Nos Estados Unidos, por exemplo, essa taxa é de um caso para cada 1 milhão de habitantes, compara a pedagoga e presidente da AbraXP, Gleice Francisca Machado, 38 anos. “A concentração de um grupo de portadores do xeroderma na proporção que temos aqui é raríssimo e faz com que sejamos a maior comunidade com a doença do mundo. Muita gente não desenvolveu sintomas ainda. Por isso, os números podem aumentar. Após a constatação do fato, já recebemos diversos pesquisadores, até mesmo do exterior, intrigados com o caso”, explicou.
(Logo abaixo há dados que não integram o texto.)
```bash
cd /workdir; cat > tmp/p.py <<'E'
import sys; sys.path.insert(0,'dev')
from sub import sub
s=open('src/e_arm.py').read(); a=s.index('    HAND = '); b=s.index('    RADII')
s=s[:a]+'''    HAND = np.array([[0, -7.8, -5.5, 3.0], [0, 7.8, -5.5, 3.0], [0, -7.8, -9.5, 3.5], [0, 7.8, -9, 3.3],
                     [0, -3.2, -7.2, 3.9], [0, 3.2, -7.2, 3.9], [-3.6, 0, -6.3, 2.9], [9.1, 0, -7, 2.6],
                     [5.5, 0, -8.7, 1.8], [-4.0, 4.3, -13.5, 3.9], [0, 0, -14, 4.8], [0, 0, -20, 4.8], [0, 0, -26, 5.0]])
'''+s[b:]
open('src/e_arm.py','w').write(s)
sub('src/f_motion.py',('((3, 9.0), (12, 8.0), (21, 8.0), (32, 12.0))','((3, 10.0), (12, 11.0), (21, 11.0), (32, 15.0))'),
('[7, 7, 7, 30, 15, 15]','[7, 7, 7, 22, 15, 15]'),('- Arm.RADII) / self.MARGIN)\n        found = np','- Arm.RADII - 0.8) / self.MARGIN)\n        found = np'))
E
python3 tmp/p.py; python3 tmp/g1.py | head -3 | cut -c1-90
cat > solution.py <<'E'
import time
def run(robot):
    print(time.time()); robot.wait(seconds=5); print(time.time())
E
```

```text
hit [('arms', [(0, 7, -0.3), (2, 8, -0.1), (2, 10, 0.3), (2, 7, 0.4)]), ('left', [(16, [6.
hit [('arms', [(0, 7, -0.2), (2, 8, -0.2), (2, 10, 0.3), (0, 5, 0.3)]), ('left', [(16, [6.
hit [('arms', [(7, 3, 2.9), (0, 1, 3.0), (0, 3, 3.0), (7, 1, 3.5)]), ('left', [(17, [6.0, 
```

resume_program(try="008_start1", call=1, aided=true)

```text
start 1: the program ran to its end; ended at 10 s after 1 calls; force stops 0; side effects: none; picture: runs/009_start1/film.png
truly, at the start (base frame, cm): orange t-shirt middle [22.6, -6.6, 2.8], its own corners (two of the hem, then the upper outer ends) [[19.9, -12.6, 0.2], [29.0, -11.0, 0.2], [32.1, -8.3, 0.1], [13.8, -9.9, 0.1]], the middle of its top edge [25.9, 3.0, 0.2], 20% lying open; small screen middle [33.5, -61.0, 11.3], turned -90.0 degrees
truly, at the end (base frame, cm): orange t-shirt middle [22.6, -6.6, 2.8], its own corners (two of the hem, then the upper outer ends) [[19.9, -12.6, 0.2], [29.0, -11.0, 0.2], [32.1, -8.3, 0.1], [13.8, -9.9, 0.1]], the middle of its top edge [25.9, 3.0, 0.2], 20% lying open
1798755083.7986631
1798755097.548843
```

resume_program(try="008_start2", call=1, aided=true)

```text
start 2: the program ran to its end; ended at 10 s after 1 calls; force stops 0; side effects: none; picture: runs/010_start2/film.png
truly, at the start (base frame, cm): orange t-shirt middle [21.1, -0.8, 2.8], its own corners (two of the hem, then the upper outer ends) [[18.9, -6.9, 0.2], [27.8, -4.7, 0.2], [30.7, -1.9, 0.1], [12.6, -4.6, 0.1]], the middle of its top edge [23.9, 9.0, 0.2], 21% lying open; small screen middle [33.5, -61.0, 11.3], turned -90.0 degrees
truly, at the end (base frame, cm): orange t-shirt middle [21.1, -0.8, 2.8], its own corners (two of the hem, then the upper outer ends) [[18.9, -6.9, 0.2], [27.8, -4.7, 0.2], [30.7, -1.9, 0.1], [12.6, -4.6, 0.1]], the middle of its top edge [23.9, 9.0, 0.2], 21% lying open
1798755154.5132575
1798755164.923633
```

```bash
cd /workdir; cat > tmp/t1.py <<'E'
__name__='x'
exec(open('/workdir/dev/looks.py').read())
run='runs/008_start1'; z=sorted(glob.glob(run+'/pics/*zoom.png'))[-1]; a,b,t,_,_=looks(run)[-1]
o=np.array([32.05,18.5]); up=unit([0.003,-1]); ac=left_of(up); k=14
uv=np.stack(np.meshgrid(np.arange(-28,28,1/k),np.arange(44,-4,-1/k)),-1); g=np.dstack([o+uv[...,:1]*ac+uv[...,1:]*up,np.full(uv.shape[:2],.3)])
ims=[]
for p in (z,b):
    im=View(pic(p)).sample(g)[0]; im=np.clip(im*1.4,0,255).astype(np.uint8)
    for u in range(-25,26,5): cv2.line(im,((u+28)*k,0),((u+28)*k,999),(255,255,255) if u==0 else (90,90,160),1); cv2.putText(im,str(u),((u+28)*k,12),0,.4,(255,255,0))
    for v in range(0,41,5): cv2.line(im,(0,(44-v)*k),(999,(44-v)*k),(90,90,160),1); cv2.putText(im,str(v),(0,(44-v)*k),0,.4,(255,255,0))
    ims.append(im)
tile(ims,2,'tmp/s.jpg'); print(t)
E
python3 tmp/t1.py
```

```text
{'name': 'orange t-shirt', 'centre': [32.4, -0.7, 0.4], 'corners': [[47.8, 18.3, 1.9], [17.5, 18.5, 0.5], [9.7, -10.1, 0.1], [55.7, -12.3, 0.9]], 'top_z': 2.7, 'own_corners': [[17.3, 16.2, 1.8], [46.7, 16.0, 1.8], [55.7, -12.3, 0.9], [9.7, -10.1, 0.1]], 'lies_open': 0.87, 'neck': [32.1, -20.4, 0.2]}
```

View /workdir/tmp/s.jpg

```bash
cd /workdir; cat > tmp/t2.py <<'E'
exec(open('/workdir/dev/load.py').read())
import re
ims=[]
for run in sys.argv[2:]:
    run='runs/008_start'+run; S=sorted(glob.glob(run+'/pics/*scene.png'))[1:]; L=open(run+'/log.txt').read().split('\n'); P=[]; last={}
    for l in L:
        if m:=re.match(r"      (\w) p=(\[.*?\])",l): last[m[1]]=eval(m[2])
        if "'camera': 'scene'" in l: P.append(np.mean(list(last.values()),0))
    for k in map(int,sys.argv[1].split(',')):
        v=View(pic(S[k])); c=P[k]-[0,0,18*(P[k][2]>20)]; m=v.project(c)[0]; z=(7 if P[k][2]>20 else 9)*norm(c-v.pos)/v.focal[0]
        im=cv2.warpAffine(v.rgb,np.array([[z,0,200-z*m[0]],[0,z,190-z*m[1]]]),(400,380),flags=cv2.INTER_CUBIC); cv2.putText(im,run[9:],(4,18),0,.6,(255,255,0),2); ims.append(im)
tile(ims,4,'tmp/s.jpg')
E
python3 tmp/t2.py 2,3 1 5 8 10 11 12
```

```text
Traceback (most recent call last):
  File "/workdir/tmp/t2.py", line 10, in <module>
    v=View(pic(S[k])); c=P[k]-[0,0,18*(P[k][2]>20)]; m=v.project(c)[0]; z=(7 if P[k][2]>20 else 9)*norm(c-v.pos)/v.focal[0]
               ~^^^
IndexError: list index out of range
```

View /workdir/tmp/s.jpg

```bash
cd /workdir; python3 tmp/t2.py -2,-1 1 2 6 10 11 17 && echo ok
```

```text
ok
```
A doença é hereditária, ou seja, apenas transmitida de pais para filhos, e ainda não existe uma cura. Sendo assim, os portadores precisam se esconder dos raios ultravioletas (UVA e UVB) gerados pelo sol, pois isso aumenta ainda mais a evolução das manchas na pele e o aparecimento de tumores malignos, segundo informações da AbraXP. Os moradores de Araras já passaram por centenas de procedimentos cirúrgicos e tiveram seus rostos mutilados, sendo obrigados a usar próteses rudimentares, feitas a mão.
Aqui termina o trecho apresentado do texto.